Wojciech Grzyb: uniknąć 4-5 miejsca
Po porażce z ZAKSĄ Kędzierzyn-Koźle szanse Asseco Resovii na zajęcie drugiego miejsca w tabeli PlusLigi po fazie zasadniczej zmalały niemal do zera i są już czysto teoretyczne.
- Przegraliśmy bardzo ważny mecz dla układu tabeli, a nasze apetyty w nim sięgały nawet trzech punktów - mówi o sobotnim meczu z ZAKSĄ, środkowy Asseco Resovii, Wojciech Grzyb. - I set bardzo dziwnie się układał, a my zupełnie nie graliśmy naszej siatkówki.
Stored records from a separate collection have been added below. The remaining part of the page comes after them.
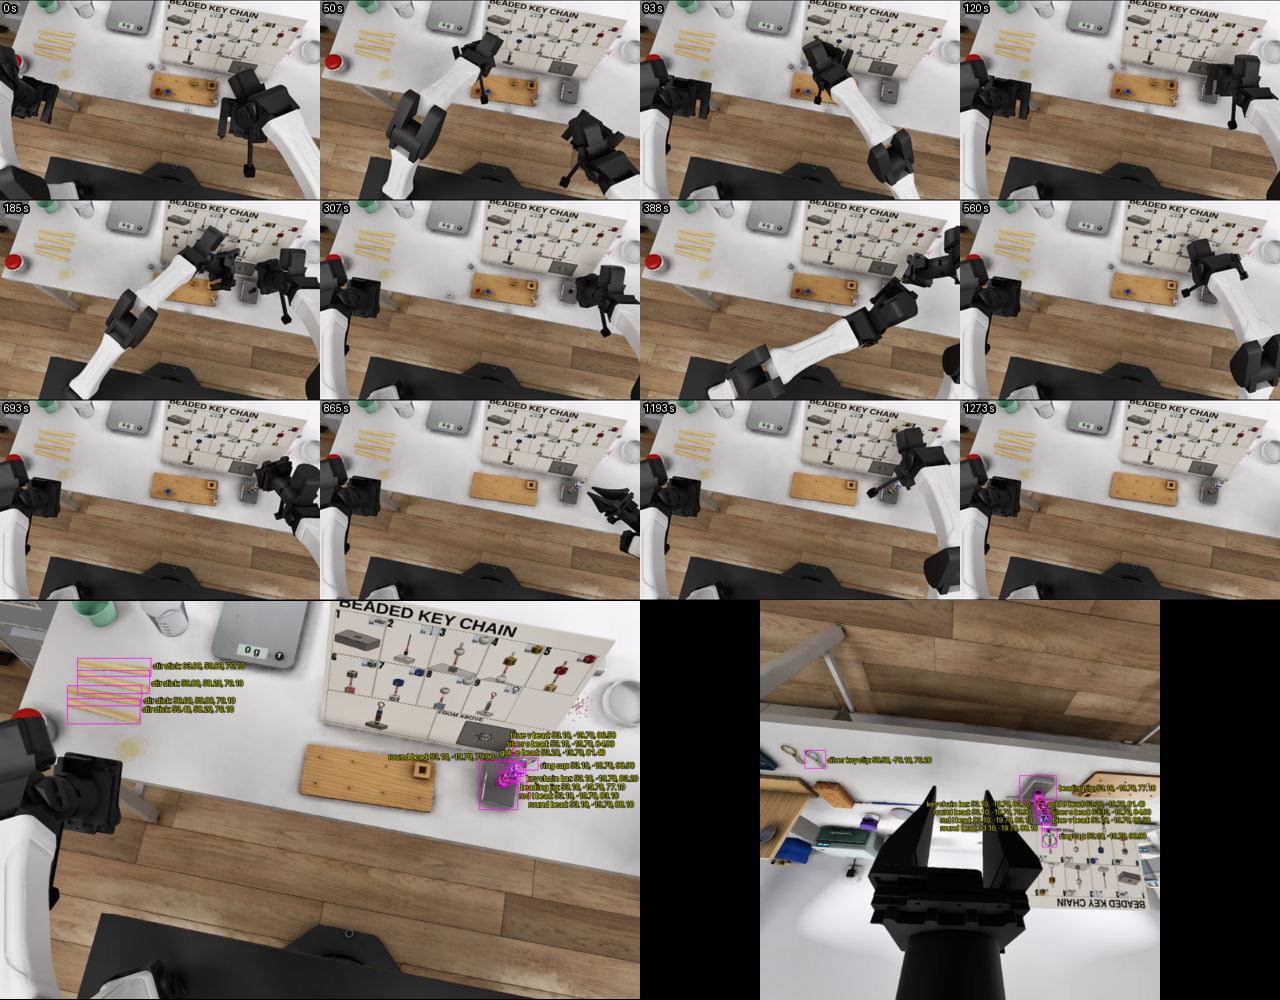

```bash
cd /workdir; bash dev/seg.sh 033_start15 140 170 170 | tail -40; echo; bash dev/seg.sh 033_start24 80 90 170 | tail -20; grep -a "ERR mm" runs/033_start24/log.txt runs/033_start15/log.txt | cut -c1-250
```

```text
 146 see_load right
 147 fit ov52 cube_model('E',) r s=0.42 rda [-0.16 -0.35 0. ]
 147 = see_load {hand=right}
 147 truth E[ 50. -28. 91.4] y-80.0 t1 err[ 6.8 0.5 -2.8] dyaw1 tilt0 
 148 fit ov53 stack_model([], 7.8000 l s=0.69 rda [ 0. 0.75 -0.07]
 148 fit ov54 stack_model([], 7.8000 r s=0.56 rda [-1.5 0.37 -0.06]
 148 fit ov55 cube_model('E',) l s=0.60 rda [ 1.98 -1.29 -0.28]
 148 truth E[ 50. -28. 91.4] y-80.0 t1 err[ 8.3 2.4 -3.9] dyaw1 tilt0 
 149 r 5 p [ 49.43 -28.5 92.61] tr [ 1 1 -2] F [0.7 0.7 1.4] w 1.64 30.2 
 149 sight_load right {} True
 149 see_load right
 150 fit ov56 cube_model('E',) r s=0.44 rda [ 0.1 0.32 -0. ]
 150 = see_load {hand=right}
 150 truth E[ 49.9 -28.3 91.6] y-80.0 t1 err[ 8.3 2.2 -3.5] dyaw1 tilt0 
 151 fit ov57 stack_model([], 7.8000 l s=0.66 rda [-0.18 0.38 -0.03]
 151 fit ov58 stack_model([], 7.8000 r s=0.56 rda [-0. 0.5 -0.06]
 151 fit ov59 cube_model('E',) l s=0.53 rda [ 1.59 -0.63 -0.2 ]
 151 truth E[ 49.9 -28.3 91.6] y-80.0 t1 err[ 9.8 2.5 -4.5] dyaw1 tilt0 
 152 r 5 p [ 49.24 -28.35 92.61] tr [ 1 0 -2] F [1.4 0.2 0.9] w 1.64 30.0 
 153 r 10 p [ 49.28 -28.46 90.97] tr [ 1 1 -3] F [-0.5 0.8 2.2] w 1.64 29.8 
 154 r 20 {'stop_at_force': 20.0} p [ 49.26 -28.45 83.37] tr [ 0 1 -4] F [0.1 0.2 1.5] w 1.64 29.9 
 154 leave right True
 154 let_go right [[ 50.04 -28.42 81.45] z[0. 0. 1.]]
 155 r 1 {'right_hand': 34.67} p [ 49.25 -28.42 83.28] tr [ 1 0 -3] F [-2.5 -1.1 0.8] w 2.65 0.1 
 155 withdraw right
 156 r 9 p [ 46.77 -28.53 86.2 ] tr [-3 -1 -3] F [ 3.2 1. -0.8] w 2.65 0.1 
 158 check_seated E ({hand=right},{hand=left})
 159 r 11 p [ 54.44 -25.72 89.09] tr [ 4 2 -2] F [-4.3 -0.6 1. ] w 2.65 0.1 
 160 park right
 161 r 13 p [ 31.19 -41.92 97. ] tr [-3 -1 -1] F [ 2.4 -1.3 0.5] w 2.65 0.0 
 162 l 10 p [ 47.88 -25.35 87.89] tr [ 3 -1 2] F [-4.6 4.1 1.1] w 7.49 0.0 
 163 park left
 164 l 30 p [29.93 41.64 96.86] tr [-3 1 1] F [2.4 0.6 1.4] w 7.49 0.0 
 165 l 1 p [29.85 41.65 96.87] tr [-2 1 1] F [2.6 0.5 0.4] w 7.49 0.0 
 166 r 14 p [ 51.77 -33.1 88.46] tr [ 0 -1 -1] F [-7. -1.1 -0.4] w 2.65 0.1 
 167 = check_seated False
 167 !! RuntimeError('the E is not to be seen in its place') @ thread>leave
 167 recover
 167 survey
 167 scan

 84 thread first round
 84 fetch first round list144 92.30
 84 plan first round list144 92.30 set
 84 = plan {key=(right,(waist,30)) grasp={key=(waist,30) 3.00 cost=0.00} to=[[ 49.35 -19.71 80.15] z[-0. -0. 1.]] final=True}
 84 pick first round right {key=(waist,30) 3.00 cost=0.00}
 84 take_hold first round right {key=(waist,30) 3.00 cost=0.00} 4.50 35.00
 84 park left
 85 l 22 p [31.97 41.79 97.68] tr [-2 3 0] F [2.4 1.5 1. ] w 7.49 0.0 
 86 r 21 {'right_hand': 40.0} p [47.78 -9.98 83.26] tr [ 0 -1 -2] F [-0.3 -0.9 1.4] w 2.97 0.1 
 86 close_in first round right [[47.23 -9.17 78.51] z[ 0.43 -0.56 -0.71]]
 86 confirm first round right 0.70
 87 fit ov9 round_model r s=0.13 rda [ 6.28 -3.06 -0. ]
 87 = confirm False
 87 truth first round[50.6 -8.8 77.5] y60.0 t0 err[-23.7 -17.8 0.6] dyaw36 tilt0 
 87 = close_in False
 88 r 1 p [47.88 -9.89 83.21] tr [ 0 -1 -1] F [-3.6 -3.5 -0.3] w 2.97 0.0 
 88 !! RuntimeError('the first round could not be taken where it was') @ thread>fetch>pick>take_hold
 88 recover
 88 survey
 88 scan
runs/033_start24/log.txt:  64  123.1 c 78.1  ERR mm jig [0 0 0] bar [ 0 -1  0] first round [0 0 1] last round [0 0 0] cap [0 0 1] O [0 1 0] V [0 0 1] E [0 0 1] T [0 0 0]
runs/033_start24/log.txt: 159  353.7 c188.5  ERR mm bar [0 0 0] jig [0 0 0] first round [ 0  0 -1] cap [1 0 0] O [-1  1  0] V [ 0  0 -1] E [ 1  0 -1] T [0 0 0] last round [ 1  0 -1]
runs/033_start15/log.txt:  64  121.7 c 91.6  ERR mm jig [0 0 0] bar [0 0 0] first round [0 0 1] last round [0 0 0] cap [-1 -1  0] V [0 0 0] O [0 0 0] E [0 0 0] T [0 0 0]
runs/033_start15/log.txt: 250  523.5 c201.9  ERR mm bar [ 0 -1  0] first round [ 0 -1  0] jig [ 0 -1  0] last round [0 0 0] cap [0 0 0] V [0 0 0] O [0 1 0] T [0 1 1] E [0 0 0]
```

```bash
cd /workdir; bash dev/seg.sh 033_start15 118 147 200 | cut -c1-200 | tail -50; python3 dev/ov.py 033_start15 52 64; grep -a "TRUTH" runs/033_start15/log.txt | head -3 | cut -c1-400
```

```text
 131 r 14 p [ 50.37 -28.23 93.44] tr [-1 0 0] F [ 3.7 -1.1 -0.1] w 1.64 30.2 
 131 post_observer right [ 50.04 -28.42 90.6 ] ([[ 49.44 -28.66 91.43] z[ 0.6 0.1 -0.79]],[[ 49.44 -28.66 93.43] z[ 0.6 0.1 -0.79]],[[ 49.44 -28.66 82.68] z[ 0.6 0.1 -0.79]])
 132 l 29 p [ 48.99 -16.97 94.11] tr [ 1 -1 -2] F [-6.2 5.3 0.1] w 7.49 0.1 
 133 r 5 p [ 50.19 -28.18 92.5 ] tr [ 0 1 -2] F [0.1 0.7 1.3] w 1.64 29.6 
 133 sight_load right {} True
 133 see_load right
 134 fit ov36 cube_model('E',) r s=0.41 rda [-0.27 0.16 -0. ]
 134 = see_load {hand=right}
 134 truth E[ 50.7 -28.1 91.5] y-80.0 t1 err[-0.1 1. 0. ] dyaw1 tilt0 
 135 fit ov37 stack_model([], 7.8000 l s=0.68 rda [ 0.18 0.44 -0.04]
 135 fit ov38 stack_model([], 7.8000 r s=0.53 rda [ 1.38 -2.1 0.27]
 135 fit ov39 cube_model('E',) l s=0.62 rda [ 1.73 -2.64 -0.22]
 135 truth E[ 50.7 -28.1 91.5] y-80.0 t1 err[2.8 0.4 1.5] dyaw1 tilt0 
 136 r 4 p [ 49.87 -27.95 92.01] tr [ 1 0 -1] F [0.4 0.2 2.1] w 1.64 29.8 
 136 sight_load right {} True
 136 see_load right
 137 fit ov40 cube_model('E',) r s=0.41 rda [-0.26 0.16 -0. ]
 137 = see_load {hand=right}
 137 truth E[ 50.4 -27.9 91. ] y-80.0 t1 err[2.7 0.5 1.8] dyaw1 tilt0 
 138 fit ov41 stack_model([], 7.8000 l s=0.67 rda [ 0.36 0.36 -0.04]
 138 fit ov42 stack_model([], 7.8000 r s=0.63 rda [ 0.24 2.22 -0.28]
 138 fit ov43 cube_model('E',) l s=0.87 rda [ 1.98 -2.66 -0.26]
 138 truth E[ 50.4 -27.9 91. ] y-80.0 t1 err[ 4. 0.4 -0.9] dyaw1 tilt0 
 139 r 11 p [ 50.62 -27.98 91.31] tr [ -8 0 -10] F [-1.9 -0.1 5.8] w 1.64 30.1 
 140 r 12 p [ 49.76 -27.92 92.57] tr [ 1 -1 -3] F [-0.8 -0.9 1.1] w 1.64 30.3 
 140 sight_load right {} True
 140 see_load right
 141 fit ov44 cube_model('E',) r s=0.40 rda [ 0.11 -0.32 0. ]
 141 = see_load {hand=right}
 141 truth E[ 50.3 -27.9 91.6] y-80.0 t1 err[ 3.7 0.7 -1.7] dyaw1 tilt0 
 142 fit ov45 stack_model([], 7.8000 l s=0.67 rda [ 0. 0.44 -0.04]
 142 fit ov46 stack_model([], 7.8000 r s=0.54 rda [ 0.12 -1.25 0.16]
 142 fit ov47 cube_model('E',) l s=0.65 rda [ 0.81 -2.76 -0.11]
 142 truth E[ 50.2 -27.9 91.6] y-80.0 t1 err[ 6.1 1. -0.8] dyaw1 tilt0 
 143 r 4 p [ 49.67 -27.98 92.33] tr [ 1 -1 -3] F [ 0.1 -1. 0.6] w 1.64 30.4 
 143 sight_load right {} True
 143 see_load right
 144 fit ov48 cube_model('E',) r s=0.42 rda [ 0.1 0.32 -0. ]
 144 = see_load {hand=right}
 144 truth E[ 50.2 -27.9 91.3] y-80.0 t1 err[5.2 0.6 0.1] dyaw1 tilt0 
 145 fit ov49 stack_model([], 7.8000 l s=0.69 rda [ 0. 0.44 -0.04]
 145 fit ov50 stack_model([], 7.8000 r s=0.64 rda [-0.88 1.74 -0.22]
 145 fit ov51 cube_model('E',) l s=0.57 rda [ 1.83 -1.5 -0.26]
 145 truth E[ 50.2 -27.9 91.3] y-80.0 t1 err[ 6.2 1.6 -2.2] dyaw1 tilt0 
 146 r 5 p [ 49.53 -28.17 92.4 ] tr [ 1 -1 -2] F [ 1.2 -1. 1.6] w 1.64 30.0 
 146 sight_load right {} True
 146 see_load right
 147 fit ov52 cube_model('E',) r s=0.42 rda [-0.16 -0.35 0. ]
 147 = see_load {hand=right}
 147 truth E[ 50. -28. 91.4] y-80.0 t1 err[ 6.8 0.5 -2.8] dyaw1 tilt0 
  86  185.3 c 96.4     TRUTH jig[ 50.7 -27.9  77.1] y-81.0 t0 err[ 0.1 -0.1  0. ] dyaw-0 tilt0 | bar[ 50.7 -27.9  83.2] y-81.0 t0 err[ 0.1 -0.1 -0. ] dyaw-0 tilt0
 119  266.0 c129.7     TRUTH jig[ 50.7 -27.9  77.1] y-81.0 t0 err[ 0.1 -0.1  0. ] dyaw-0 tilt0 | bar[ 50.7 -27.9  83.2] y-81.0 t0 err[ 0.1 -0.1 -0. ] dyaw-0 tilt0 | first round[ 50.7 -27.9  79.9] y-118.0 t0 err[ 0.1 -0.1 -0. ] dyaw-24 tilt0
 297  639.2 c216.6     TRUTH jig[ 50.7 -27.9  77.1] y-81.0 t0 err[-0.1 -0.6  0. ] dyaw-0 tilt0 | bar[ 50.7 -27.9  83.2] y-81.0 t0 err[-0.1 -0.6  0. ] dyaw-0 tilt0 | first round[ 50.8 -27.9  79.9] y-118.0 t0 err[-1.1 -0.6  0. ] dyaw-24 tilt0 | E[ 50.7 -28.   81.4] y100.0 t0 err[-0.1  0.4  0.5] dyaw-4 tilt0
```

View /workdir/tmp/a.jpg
Z kolei w drugim wszystko zaczęło się powoli układać po naszej myśli, ale niestety kontuzji doznał Mikko Oivanen. Do końca tej części meczu polecieliśmy siłą rozpędu i jego brak nie był aż tak odczuwalny. W kolejnych setach nasza gra była już bardziej czytelna dla rywala i wówczas uwidocznił się brak Mikkiego. ZAKSA dawała się nam też mocno we znaki zagrywką, szczególnie Ruciak i Jarosz. Jednak to nie ten element był przyczyną porażki, a nasze błędy w ataku i niewykorzystane okazje.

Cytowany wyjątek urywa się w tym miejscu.